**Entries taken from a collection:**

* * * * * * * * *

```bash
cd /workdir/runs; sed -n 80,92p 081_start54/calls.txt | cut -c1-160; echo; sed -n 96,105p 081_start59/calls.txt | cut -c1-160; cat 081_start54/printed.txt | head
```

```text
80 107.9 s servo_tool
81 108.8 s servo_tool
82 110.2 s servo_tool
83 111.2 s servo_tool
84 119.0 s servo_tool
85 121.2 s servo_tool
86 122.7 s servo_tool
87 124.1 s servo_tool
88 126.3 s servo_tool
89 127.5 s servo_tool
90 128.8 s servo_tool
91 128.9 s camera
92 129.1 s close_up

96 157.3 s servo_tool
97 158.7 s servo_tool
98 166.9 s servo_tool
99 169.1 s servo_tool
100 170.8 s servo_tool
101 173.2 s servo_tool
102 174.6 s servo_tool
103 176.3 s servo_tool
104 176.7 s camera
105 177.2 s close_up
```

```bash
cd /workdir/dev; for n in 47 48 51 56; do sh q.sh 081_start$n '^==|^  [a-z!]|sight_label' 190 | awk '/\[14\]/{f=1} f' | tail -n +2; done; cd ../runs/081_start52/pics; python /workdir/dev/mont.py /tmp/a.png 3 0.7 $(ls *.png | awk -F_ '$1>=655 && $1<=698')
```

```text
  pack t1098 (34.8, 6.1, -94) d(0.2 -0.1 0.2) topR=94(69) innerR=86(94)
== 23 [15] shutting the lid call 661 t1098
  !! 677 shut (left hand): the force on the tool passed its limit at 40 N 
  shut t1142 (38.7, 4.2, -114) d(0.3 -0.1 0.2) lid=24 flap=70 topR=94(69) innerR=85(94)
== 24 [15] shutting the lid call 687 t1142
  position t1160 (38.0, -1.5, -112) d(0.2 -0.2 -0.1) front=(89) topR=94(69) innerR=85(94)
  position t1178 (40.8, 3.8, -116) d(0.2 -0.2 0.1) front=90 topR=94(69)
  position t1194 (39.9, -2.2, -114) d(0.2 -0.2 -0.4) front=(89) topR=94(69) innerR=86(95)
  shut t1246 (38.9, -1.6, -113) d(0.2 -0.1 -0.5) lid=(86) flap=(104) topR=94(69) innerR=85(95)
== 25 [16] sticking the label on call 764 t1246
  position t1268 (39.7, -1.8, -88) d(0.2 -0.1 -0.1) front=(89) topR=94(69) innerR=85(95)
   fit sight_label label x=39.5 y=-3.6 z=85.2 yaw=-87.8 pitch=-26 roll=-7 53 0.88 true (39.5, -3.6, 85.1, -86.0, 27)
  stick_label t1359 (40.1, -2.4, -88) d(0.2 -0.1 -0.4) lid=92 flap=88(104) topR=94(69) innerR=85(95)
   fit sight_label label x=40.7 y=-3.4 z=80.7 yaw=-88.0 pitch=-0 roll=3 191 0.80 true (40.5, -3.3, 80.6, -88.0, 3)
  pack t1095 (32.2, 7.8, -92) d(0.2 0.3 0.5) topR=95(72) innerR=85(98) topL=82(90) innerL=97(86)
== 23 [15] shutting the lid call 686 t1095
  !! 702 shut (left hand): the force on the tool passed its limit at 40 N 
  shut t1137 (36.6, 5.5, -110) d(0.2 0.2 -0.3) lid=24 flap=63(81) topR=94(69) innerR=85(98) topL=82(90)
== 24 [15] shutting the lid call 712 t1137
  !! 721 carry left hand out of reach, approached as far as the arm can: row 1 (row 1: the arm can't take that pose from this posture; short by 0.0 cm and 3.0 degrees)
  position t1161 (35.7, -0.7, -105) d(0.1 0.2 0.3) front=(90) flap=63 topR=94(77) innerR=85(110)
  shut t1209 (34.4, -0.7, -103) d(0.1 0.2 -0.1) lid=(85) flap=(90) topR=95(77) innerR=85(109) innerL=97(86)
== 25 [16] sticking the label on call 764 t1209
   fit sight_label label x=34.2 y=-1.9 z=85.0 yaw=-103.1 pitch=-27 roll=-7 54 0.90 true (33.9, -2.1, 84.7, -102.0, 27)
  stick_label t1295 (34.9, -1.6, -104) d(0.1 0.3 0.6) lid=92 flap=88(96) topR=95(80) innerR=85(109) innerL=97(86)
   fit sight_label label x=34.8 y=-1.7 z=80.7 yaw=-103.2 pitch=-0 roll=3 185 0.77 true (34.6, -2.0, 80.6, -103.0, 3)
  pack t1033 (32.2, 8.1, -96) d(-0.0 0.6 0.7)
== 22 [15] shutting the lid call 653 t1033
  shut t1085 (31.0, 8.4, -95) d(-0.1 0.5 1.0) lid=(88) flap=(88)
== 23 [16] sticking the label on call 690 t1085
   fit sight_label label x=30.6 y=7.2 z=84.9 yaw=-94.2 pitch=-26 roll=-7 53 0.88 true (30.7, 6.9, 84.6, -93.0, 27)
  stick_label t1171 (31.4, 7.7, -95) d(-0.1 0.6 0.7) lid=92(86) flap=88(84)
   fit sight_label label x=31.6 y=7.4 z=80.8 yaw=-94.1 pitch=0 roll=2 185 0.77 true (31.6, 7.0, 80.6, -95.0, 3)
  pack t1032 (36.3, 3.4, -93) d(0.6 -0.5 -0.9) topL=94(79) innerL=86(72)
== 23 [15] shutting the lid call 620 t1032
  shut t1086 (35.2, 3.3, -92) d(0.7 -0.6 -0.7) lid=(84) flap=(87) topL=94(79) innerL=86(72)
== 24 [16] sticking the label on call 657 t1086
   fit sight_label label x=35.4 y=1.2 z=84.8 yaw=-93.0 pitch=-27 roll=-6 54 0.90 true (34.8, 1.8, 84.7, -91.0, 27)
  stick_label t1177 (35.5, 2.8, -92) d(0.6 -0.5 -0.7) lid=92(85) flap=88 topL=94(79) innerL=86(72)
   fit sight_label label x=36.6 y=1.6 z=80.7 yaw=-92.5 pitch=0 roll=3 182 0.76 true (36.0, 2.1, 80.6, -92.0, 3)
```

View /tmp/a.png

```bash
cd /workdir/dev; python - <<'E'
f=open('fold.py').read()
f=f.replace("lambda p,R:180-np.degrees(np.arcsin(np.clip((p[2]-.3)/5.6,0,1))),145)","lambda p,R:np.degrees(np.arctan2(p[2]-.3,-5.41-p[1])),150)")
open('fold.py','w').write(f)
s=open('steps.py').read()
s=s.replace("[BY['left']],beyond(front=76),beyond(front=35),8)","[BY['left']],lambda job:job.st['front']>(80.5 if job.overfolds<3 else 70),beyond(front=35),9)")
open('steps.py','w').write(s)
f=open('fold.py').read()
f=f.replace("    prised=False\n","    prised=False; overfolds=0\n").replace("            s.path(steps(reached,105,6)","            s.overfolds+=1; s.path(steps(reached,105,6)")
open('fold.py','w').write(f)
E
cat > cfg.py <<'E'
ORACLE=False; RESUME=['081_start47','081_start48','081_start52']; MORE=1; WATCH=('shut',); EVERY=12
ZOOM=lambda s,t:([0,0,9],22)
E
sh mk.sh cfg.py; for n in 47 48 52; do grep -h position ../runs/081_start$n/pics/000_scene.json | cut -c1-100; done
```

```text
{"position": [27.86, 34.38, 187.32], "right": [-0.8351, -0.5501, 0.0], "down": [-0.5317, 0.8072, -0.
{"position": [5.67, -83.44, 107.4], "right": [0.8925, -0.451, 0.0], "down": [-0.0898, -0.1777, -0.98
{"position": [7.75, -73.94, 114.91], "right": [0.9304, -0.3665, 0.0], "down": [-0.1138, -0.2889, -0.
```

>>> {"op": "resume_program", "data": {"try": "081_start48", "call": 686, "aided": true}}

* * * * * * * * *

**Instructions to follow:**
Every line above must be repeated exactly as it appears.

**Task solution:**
```bash
cd /workdir/runs; sed -n 80,92p 081_start54/calls.txt | cut -c1-160; echo; sed -n 96,105p 081_start59/calls.txt | cut -c1-160; cat 081_start54/printed.txt | head
```

```text
80 107.9 s servo_tool
81 108.8 s servo_tool
82 110.2 s servo_tool
83 111.2 s servo_tool
84 119.0 s servo_tool
85 121.2 s servo_tool
86 122.7 s servo_tool
87 124.1 s servo_tool
88 126.3 s servo_tool
89 127.5 s servo_tool
90 128.8 s servo_tool
91 128.9 s camera
92 129.1 s close_up

96 157.3 s servo_tool
97 158.7 s servo_tool
98 166.9 s servo_tool
99 169.1 s servo_tool
100 170.8 s servo_tool
101 173.2 s servo_tool
102 174.6 s servo_tool
103 176.3 s servo_tool
104 176.7 s camera
105 177.2 s close_up
```

```bash
cd /workdir/dev; for n in 47 48 51 56; do sh q.sh 081_start$n '^==|^  [a-z!]|sight_label' 190 | awk '/\[14\]/{f=1} f' | tail -n +2; done; cd ../runs/081_start52/pics; python /workdir/dev/mont.py /tmp/a.png 3 0.7 $(ls *.png | awk -F_ '$1>=655 && $1<=698')
```

```text
  pack t1098 (34.8, 6.1, -94) d(0.2 -0.1 0.2) topR=94(69) innerR=86(94)
== 23 [15] shutting the lid call 661 t1098
  !! 677 shut (left hand): the force on the tool passed its limit at 40 N 
  shut t1142 (38.7, 4.2, -114) d(0.3 -0.1 0.2) lid=24 flap=70 topR=94(69) innerR=85(94)
== 24 [15] shutting the lid call 687 t1142
  position t1160 (38.0, -1.5, -112) d(0.2 -0.2 -0.1) front=(89) topR=94(69) innerR=85(94)
  position t1178 (40.8, 3.8, -116) d(0.2 -0.2 0.1) front=90 topR=94(69)
  position t1194 (39.9, -2.2, -114) d(0.2 -0.2 -0.4) front=(89) topR=94(69) innerR=86(95)
  shut t1246 (38.9, -1.6, -113) d(0.2 -0.1 -0.5) lid=(86) flap=(104) topR=94(69) innerR=85(95)
== 25 [16] sticking the label on call 764 t1246
  position t1268 (39.7, -1.8, -88) d(0.2 -0.1 -0.1) front=(89) topR=94(69) innerR=85(95)
   fit sight_label label x=39.5 y=-3.6 z=85.2 yaw=-87.8 pitch=-26 roll=-7 53 0.88 true (39.5, -3.6, 85.1, -86.0, 27)
  stick_label t1359 (40.1, -2.4, -88) d(0.2 -0.1 -0.4) lid=92 flap=88(104) topR=94(69) innerR=85(95)
   fit sight_label label x=40.7 y=-3.4 z=80.7 yaw=-88.0 pitch=-0 roll=3 191 0.80 true (40.5, -3.3, 80.6, -88.0, 3)
  pack t1095 (32.2, 7.8, -92) d(0.2 0.3 0.5) topR=95(72) innerR=85(98) topL=82(90) innerL=97(86)
== 23 [15] shutting the lid call 686 t1095
  !! 702 shut (left hand): the force on the tool passed its limit at 40 N 
  shut t1137 (36.6, 5.5, -110) d(0.2 0.2 -0.3) lid=24 flap=63(81) topR=94(69) innerR=85(98) topL=82(90)
== 24 [15] shutting the lid call 712 t1137
  !! 721 carry left hand out of reach, approached as far as the arm can: row 1 (row 1: the arm can't take that pose from this posture; short by 0.0 cm and 3.0 degrees)
  position t1161 (35.7, -0.7, -105) d(0.1 0.2 0.3) front=(90) flap=63 topR=94(77) innerR=85(110)
  shut t1209 (34.4, -0.7, -103) d(0.1 0.2 -0.1) lid=(85) flap=(90) topR=95(77) innerR=85(109) innerL=97(86)
== 25 [16] sticking the label on call 764 t1209
   fit sight_label label x=34.2 y=-1.9 z=85.0 yaw=-103.1 pitch=-27 roll=-7 54 0.90 true (33.9, -2.1, 84.7, -102.0, 27)
  stick_label t1295 (34.9, -1.6, -104) d(0.1 0.3 0.6) lid=92 flap=88(96) topR=95(80) innerR=85(109) innerL=97(86)
   fit sight_label label x=34.8 y=-1.7 z=80.7 yaw=-103.2 pitch=-0 roll=3 185 0.77 true (34.6, -2.0, 80.6, -103.0, 3)
  pack t1033 (32.2, 8.1, -96) d(-0.0 0.6 0.7)
== 22 [15] shutting the lid call 653 t1033
  shut t1085 (31.0, 8.4, -95) d(-0.1 0.5 1.0) lid=(88) flap=(88)
== 23 [16] sticking the label on call 690 t1085
   fit sight_label label x=30.6 y=7.2 z=84.9 yaw=-94.2 pitch=-26 roll=-7 53 0.88 true (30.7, 6.9, 84.6, -93.0, 27)
  stick_label t1171 (31.4, 7.7, -95) d(-0.1 0.6 0.7) lid=92(86) flap=88(84)
   fit sight_label label x=31.6 y=7.4 z=80.8 yaw=-94.1 pitch=0 roll=2 185 0.77 true (31.6, 7.0, 80.6, -95.0, 3)
  pack t1032 (36.3, 3.4, -93) d(0.6 -0.5 -0.9) topL=94(79) innerL=86(72)
== 23 [15] shutting the lid call 620 t1032
  shut t1086 (35.2, 3.3, -92) d(0.7 -0.6 -0.7) lid=(84) flap=(87) topL=94(79) innerL=86(72)
== 24 [16] sticking the label on call 657 t1086
   fit sight_label label x=35.4 y=1.2 z=84.8 yaw=-93.0 pitch=-27 roll=-6 54 0.90 true (34.8, 1.8, 84.7, -91.0, 27)
  stick_label t1177 (35.5, 2.8, -92) d(0.6 -0.5 -0.7) lid=92(85) flap=88 topL=94(79) innerL=86(72)
   fit sight_label label x=36.6 y=1.6 z=80.7 yaw=-92.5 pitch=0 roll=3 182 0.76 true (36.0, 2.1, 80.6, -92.0, 3)
```

View /tmp/a.png

```bash
cd /workdir/dev; python - <<'E'
f=open('fold.py').read()
f=f.replace("lambda p,R:180-np.degrees(np.arcsin(np.clip((p[2]-.3)/5.6,0,1))),145)","lambda p,R:np.degrees(np.arctan2(p[2]-.3,-5.41-p[1])),150)")
open('fold.py','w').write(f)
s=open('steps.py').read()
s=s.replace("[BY['left']],beyond(front=76),beyond(front=35),8)","[BY['left']],lambda job:job.st['front']>(80.5 if job.overfolds<3 else 70),beyond(front=35),9)")
open('steps.py','w').write(s)
f=open('fold.py').read()
f=f.replace("    prised=False\n","    prised=False; overfolds=0\n").replace("            s.path(steps(reached,105,6)","            s.overfolds+=1; s.path(steps(reached,105,6)")
open('fold.py','w').write(f)
E
cat > cfg.py <<'E'
ORACLE=False; RESUME=['081_start47','081_start48','081_start52']; MORE=1; WATCH=('shut',); EVERY=12
ZOOM=lambda s,t:([0,0,9],22)
E
sh mk.sh cfg.py; for n in 47 48 52; do grep -h position ../runs/081_start$n/pics/000_scene.json | cut -c1-100; done
```

```text
{"position": [27.86, 34.38, 187.32], "right": [-0.8351, -0.5501, 0.0], "down": [-0.5317, 0.8072, -0.
{"position": [5.67, -83.44, 107.4], "right": [0.8925, -0.451, 0.0], "down": [-0.0898, -0.1777, -0.98
{"position": [7.75, -73.94, 114.91], "right": [0.9304, -0.3665, 0.0], "down": [-0.1138, -0.2889, -0.
```

>>> {"op": "resume_program", "data": {"try": "081_start48", "call": 686, "aided": true}}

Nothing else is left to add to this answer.